On Quantile Regression Forests for Modelling Mixed-Frequency and Longitudinal Data
Mila Andreani
TL;DR
The paper tackles modeling the entire conditional distribution in datasets with mixed-frequency and longitudinal structure by introducing two novel quantum regression frameworks: MIDAS-QRF and FM-QRF. MIDAS-QRF embeds the MIDAS approach into Quantile Regression Forests to incorporate low-frequency predictors non-parametrically, while Dynamic MIDAS-QRF adds autoregressive quantile dynamics to better capture time-varying tails. FM-QRF extends QR Forests to longitudinal data by using a finite-mixture random-effects structure estimated via an EM algorithm with nonparametric maximum likelihood, enabling flexible, non-linear quantile estimation without strict distributional assumptions.
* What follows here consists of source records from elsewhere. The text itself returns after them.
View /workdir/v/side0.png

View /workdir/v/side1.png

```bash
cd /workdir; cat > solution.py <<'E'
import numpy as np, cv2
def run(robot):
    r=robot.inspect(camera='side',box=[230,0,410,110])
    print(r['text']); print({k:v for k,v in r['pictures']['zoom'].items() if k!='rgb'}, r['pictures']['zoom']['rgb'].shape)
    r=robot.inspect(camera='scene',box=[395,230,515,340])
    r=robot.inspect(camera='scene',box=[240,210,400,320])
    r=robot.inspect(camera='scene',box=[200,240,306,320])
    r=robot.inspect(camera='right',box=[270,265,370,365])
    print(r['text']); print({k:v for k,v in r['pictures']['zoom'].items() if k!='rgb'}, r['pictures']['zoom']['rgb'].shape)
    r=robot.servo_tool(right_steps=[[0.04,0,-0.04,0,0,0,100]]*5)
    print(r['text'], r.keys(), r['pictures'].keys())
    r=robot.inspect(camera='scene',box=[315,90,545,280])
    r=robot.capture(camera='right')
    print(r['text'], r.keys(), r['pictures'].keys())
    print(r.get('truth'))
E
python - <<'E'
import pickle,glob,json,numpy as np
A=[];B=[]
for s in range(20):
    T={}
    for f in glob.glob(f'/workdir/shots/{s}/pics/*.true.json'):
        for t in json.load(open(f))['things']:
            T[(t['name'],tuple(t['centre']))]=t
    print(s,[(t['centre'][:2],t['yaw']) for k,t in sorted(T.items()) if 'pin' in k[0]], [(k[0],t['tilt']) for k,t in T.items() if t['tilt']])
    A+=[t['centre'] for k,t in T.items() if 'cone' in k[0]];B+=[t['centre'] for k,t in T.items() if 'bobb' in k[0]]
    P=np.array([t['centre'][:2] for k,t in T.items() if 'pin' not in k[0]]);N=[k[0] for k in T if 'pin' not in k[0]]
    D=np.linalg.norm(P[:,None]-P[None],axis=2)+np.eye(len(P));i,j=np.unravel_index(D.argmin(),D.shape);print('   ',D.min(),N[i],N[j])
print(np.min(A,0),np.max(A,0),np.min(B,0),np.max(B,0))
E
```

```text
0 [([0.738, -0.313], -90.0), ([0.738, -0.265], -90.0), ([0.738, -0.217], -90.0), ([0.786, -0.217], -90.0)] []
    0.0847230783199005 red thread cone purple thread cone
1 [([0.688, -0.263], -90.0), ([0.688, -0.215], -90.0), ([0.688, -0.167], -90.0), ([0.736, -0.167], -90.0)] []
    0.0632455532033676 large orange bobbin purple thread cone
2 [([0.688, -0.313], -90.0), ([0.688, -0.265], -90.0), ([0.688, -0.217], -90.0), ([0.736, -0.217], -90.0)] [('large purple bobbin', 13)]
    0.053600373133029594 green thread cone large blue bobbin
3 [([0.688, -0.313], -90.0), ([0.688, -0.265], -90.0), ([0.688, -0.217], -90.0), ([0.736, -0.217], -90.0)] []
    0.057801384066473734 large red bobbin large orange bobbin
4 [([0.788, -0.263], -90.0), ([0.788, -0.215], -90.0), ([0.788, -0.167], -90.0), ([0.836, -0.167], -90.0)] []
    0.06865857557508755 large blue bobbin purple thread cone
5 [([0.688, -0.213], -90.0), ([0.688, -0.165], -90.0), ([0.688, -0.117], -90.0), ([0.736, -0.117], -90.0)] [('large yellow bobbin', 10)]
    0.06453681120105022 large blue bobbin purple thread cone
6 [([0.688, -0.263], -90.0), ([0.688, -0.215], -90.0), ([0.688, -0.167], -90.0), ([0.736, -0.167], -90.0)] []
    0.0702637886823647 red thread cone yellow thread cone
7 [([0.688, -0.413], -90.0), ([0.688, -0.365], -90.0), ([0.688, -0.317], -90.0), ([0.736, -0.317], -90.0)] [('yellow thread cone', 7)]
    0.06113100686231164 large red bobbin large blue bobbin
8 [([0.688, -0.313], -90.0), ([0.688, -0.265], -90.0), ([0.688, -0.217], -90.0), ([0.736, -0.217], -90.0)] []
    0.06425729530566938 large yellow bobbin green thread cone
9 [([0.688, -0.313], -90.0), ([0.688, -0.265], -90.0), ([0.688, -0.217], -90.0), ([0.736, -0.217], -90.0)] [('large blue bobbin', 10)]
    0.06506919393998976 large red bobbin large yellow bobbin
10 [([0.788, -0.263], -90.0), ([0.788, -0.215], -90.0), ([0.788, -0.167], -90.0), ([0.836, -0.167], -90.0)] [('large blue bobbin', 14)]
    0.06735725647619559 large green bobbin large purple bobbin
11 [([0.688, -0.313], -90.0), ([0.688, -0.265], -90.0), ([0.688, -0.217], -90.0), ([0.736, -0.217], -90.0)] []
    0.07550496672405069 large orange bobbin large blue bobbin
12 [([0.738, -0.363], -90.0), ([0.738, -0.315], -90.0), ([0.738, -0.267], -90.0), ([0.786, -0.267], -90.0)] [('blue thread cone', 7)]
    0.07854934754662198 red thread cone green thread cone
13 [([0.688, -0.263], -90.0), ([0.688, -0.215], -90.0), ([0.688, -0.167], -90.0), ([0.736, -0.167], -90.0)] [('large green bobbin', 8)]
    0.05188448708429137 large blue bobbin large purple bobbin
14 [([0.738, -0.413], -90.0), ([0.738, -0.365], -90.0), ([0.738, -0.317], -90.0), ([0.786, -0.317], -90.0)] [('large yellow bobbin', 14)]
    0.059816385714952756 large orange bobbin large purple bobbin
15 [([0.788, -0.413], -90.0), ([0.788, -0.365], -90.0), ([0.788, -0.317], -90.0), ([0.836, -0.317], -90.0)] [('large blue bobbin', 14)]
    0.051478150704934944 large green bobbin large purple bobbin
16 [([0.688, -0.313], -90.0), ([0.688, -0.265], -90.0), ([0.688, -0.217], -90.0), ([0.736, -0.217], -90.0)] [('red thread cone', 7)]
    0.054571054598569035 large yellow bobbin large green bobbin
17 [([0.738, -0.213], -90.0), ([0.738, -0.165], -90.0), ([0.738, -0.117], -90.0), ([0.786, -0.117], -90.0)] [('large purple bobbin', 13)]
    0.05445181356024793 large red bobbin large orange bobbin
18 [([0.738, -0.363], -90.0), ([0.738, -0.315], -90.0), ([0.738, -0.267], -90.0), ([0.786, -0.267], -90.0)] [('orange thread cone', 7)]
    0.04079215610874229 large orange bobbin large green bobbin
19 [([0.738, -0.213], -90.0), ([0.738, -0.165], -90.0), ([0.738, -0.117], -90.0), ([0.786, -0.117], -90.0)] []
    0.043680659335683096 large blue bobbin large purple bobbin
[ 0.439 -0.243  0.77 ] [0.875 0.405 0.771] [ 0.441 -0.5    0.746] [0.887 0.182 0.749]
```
Empirical applications demonstrate competitive tail-risk forecasting in finance (VaR for energy commodities), climate-economics (GDP growth-at-risk across countries), and public health (UK children's SDQ scores), with both methods revealing substantial tail-heterogeneity and the value of non-parametric approaches over traditional linear QR models. The methodological contributions thus provide robust, interpretable tools for tail-risk assessment across diverse complex data settings, with practical implications for risk management and policy analysis.
Abstract
The aim of this thesis is to extend the applications of the Quantile Regression Forest (QRF) algorithm to handle mixed-frequency and longitudinal data. To this end, standard statistical approaches have been exploited to build two novel algorithms: the Mixed- Frequency Quantile Regression Forest (MIDAS-QRF) and the Finite Mixture Quantile Regression Forest (FM-QRF). The MIDAS-QRF combines the flexibility of QRF with the Mixed Data Sampling (MIDAS) approach, enabling non-parametric quantile estimation with variables observed at different frequencies. FM-QRF, on the other hand, extends random effects machine learning algorithms to a QR framework, allowing for conditional quantile estimation in a longitudinal data setting. The contributions of this dissertation lie both methodologically and empirically. Methodologically, the MIDAS-QRF and the FM-QRF represent two novel approaches for handling mixed-frequency and longitudinal data in QR machine learning framework. Empirically, the application of the proposed models in financial risk management and climate-change impact evaluation demonstrates their validity as accurate and flexible models to be applied in complex empirical settings.